Maven, which oversees publications like Sports Illustrated and TheStreet, has rebranded to The Arena Group. Coinciding with the name change, the media company is refocusing its business around those flagship sites and their sports and finance categories.
The Arena Group’s move is the latest change in a series of updates after execs added sites in those verticals to its proprietary publishing and tech platform.
“Our old focus was on broad, longtail publishers on a variety of topics. That was not a successful business model for a company like ours,” said The Arena Group COO Andrew Kraft. Rather than hosting sites that publish content on niche topics such as lifestyle blog Cupcakes and Cashmere and health resource site Cancer Connect, the focus now is on category-specific content and hosting and acquiring sites that fit into the sports and finance verticals, or “arenas,” as the company calls them. This shift began when Sports Illustrated CEO Ross Levinsohn became the top executive of the then-Maven in August 2020.
Bolstered by Sports Illustrated — which The Arena Group has licensed from Authentic Brands Group since January 2020 — the media company claimed, citing Comscore data, that the number of unique visitors to its sports sites has grown by more than 300% year over year to total 50 million unique visitors in August 2021. According to data from Comscore, Sports Illustrated attracted 25.6 million unique visitors in August 2021, a 39% increase year over year. The company’s sports vertical also includes The Spun (which the company acquired in June), and 100 other sports publications that were added to the company’s platform since the beginning of last year, including FanNation’s local team sites hosted on the SI.com domain, The Hockey News, Fadeaway World and Morning Read, among others.
The Arena Group’s finance vertical, anchored by TheStreet, has 17 sites. TheStreet had 5 million unique visitors in August 2021, a 42% decline year over year, according to Comscore data.

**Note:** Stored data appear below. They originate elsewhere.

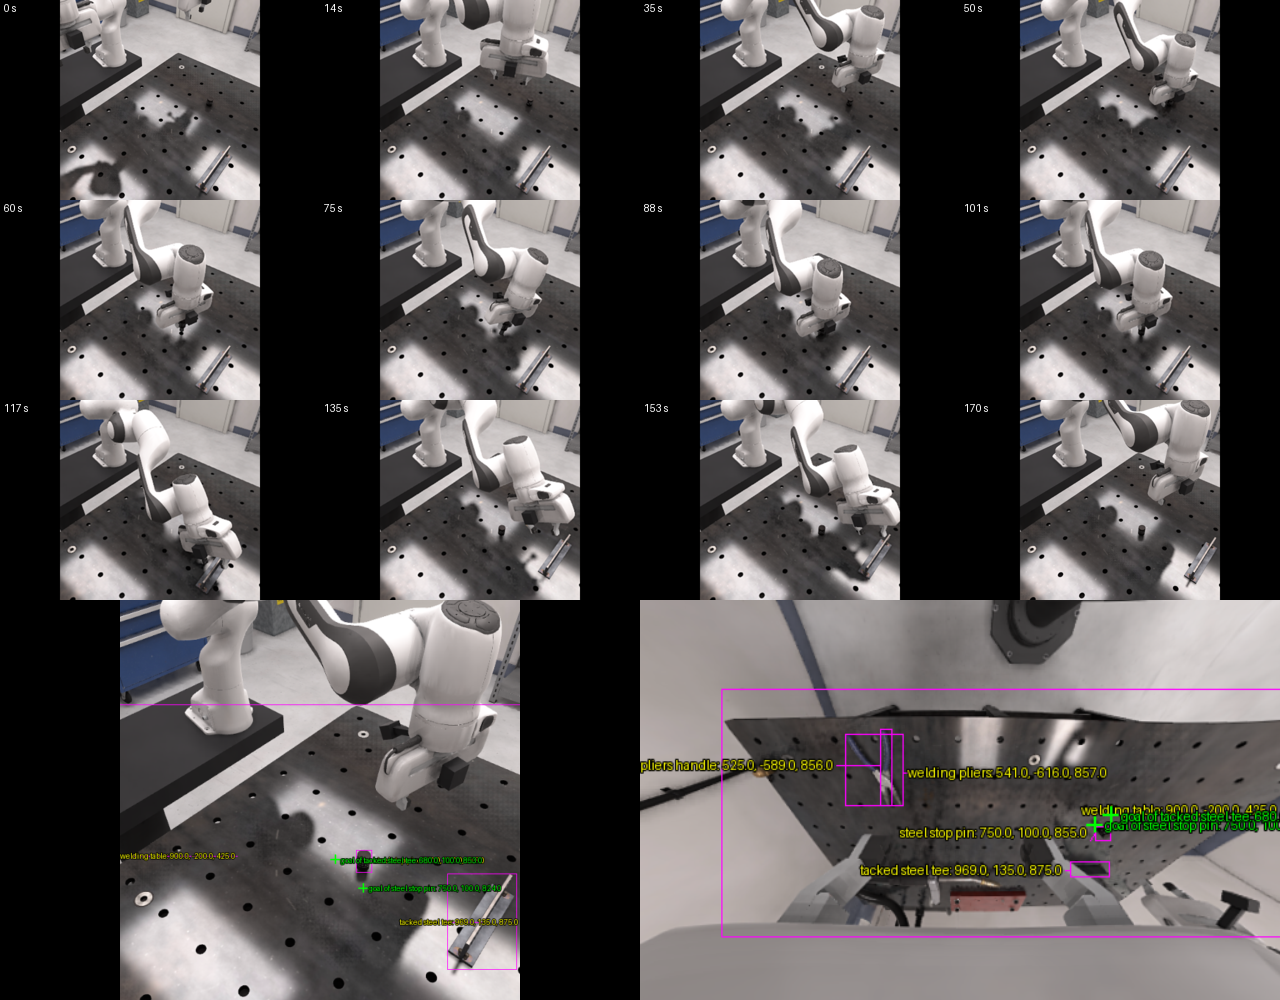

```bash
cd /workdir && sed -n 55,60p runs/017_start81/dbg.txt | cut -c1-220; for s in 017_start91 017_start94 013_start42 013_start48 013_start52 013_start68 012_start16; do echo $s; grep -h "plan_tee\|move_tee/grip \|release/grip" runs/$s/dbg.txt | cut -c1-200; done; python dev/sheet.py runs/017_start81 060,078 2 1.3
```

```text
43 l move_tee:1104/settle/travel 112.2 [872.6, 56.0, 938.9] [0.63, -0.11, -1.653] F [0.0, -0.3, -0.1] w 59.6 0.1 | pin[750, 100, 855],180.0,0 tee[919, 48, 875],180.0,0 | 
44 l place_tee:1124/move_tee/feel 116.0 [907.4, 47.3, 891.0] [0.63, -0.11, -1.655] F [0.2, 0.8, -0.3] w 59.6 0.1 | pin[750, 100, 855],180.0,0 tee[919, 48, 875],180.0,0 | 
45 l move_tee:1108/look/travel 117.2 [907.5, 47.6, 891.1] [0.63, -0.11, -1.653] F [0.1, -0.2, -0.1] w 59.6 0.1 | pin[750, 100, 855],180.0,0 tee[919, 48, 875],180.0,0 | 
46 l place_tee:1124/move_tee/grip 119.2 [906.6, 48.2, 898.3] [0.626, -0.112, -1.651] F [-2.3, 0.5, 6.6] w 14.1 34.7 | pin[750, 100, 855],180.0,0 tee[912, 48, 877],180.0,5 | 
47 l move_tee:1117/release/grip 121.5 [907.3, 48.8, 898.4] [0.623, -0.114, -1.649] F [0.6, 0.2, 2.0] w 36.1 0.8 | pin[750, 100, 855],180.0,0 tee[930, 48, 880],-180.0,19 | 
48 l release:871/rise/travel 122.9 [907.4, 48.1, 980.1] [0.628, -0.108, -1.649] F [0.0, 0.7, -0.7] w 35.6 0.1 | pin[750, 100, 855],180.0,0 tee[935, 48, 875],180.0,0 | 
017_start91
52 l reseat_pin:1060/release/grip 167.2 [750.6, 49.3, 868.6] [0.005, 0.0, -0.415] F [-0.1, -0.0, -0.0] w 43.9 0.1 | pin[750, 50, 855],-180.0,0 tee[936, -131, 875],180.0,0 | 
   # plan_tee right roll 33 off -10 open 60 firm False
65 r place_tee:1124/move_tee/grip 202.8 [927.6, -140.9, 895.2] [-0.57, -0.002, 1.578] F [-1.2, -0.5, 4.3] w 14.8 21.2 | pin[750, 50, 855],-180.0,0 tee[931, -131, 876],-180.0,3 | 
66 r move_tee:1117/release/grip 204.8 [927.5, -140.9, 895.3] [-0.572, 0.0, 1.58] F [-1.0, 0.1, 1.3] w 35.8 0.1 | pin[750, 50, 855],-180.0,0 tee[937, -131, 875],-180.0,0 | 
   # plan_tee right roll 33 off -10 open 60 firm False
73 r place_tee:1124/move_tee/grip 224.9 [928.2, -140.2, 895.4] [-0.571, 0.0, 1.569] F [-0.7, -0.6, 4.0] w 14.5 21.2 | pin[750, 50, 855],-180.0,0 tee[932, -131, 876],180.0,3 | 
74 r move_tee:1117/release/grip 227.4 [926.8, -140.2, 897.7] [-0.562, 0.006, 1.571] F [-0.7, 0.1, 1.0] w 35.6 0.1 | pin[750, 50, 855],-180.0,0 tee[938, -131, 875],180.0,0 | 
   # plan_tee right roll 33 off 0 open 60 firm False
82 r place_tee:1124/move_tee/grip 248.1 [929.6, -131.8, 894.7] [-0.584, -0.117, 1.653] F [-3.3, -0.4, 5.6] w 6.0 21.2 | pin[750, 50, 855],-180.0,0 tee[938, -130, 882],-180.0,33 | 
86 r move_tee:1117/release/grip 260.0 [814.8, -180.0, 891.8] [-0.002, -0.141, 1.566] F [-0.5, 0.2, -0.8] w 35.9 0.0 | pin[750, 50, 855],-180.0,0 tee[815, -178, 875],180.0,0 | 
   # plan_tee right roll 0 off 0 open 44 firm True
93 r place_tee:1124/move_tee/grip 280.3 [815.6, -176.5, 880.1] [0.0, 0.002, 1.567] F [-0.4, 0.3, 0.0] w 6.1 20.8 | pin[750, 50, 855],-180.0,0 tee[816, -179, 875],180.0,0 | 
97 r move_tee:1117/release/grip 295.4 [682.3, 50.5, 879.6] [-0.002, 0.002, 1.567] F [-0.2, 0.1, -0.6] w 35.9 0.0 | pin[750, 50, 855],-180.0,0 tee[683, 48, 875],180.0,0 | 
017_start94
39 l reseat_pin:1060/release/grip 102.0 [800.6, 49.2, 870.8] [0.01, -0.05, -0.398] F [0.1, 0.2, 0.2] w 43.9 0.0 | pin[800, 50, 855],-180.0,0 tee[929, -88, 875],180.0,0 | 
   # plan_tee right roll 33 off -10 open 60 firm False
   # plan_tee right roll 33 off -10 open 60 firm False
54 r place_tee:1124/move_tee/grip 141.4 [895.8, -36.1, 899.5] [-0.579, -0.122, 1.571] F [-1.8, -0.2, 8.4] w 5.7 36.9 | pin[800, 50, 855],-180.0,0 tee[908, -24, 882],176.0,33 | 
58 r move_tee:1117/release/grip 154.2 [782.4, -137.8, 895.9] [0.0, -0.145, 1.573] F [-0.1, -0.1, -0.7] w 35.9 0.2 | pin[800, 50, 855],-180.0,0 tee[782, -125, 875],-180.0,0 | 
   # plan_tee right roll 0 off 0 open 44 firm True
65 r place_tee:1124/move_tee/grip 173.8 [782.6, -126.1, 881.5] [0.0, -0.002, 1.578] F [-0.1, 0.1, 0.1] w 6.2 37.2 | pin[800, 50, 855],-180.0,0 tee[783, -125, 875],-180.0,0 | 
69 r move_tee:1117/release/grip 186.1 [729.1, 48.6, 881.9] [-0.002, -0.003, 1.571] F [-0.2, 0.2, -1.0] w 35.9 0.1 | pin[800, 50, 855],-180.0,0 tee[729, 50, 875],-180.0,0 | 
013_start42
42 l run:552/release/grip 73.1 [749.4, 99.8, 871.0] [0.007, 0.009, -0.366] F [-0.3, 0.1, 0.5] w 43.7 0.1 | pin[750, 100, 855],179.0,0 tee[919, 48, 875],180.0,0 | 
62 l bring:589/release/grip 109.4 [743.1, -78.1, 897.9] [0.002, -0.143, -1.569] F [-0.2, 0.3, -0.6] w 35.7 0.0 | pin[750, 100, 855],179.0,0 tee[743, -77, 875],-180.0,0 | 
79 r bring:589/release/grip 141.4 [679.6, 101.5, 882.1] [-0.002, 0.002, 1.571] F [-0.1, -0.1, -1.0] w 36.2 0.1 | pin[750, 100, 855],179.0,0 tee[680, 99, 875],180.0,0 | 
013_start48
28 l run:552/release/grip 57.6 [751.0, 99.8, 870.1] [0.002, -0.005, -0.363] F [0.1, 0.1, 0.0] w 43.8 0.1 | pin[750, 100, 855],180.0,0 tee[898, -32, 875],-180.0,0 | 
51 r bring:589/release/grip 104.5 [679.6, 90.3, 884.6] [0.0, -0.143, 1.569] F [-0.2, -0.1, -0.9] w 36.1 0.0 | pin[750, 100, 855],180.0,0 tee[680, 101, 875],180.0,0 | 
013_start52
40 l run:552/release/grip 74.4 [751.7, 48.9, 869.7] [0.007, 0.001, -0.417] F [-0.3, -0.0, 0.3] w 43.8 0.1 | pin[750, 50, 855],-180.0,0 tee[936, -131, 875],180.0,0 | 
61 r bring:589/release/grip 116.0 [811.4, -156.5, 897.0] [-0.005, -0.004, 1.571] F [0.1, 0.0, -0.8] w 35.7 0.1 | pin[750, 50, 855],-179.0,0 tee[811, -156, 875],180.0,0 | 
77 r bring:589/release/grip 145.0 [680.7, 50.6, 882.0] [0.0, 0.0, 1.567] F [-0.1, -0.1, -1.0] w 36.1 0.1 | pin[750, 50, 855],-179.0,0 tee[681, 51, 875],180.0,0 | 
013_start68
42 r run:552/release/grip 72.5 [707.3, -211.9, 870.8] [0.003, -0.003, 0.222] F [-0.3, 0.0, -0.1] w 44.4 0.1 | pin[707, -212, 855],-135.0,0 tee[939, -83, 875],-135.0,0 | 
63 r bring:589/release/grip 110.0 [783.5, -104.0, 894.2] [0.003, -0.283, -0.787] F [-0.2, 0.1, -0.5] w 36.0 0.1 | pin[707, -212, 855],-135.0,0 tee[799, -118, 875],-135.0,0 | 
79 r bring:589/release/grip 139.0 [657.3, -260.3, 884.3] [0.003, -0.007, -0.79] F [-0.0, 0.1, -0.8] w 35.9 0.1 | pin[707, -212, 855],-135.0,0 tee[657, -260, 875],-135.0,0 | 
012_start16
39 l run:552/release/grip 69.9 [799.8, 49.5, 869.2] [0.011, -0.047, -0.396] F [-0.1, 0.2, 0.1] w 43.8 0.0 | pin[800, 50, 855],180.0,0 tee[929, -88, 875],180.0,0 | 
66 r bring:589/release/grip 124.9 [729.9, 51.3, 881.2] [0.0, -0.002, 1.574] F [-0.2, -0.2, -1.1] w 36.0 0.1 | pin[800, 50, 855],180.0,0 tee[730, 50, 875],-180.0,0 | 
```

The Arena Group generated $143 million in revenue from June 30, 2020 to June 30, 2021, a 54% increase year over year, according to the company.
The company’s digital revenue grew by 90% year over year, with most of that growth coming from subscriptions. Kraft declined to break out digital’s share of overall revenue.

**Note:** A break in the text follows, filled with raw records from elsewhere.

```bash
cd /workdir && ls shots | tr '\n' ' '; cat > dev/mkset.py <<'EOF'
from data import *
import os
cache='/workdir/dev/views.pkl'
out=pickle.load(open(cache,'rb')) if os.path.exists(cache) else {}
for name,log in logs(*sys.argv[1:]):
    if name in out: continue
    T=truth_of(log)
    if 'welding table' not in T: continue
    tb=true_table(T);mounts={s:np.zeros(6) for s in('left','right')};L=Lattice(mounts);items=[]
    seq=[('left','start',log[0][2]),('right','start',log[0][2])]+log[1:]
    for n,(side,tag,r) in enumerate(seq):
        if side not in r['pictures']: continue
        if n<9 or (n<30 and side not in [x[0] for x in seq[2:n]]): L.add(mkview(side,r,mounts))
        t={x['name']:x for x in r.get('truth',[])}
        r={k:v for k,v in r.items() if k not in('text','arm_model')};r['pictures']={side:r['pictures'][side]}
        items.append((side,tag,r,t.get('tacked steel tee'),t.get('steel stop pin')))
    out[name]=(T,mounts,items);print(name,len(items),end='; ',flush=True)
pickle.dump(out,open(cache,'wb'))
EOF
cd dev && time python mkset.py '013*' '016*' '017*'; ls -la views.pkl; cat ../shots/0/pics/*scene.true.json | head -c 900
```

The Arena Group’s revenue is roughly split between subscriptions (print and digital) and ad revenue.
Digital ad revenue grew by 26% year over year in the second quarter, the company said. The Arena Group has not reported its third quarter earnings.

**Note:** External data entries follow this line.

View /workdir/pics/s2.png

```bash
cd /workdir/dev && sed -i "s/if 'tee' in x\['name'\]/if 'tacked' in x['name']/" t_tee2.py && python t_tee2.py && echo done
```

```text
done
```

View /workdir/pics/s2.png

The sports vertical reaches a younger and more diverse audience compared to last year, including 15% more millennial-aged visitors and 42% more women. Women now represent a quarter of the sports vertical’s audience, according to the company.
The Arena Group owns and hosts the domains of over 200 sites.
Over the past year, the company has raised more than $40 million.
The Arena Group has 300 employees and is a fully virtual organization.
Investing in subscriptions In the past year, The Arena Group has hired eight people to the consumer marketing side of the company. The company’s CMO Jill Marchisotto oversees the company’s subscription business and plans to add more employees to the team.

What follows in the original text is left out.